Tuesday, May 19, 2009

What's Wrong with this Picture?

The great potential and strength of digital media is in its incredible ease of and speed of creation and distribution. The great weakness of digital media is in its incredible ease of and speed of creation and distribution. Consider this item from the the front page of this morning's philly.com.So, what's wrong with that? Writer Stephan Salisbury does a good job of explaining a fairly complex issue without getting too bogged down in the politics. That's not the problem. It's that damn picture. Ignoring the obvious question of why they would choose an AP file photo, when they have a staff of world-class photographers and extensive archives, there's something wrong with that photo. Something is missing....a couple somethings, really.

That image is at lest 3 years old, and probably more. Philadelphia's skyline has undergone a significant transformation since then.

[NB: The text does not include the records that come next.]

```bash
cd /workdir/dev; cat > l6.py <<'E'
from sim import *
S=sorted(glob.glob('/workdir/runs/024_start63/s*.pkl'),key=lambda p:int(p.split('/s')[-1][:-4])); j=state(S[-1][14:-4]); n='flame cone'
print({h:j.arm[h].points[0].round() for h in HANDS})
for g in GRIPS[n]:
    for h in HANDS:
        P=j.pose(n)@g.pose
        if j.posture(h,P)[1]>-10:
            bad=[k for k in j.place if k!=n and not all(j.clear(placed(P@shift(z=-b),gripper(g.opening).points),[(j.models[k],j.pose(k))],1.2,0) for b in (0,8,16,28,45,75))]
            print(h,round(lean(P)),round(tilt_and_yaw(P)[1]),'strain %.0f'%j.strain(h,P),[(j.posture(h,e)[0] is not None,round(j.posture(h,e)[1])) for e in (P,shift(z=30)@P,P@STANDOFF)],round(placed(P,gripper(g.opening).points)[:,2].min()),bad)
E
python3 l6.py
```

It's understandable that someone might not notice the absence of the Residences at the Ritz-Carlton. The welcome replacement to the hulking scar of One Meridian Plaza is easy to overlook, being tucked in alongside City Hall's tower and Billy Penn. Harder to miss is the absence of the Comcast Center. At 975 feet, the building dominates the Center City skyline.
Quite a difference, don't you think? Is it a huge mistake? No, but it is the sort of thing probably never would have made it into either the Inquirer or Daily News. Before anything goes into a newspaper it gets passed before several sets of eyeballs. It's all about accuracy, clarity and quality. It's about preventing stupid mistakes like this from happening.

In most digital media outlets there is very little, and often nothing, standing between the content creator and the "Publish" button. More troubling, it seems mistakes are not taken as seriously in digital media. Even after the problem with the skyline photo was pointed out, the picture remained unchanged until the story was bumped off the front page well over an hour later.

Online, mistakes are ephemeral--update the story, and the mistake is gone. Unless someone does a screen grab of your page, or it get's cached, the gaffe is soon forgotten. That is a luxury print reporters just don't enjoy. Screw the pooch in print, and the evidence is on doorsteps and mailboxes, and someone somewhere is likely to stash away, perhaps to show up on eBay in the future. Even television isn't immune these days with the possibility of errant reporting living on in perpetuity on YouTube.

Of course, just because mistakes in digital journalism don't hang around to haunt you does not mean they are somehow less important. That's missing the point. The point of journalism is getting it right for the sole sake of getting right--even the little things. Being honest and, to the best of your ability, presenting a factual picture of the world.

In the transition to digital media there has been a tendency to throw the baby out with the bath water. To do away with whole levels of editors because the technology has made them redundant, though it can't replace their oversight. Style, usage, judgment and an eye for detail are now secondary to HTML and Photoshop skills. Getting it out there is more important than getting it right. I've come to expect that mentality from aggrerators like Drudge and Huffington Post where there is little sense of ownership to the content, so long as it supports their agenda. It's more troubling to see it cropping up around publications I trust and respect.

Yes, print media is going to have to make the transition to digital to survive, but if it leaves its core values behind when it does, what's the point?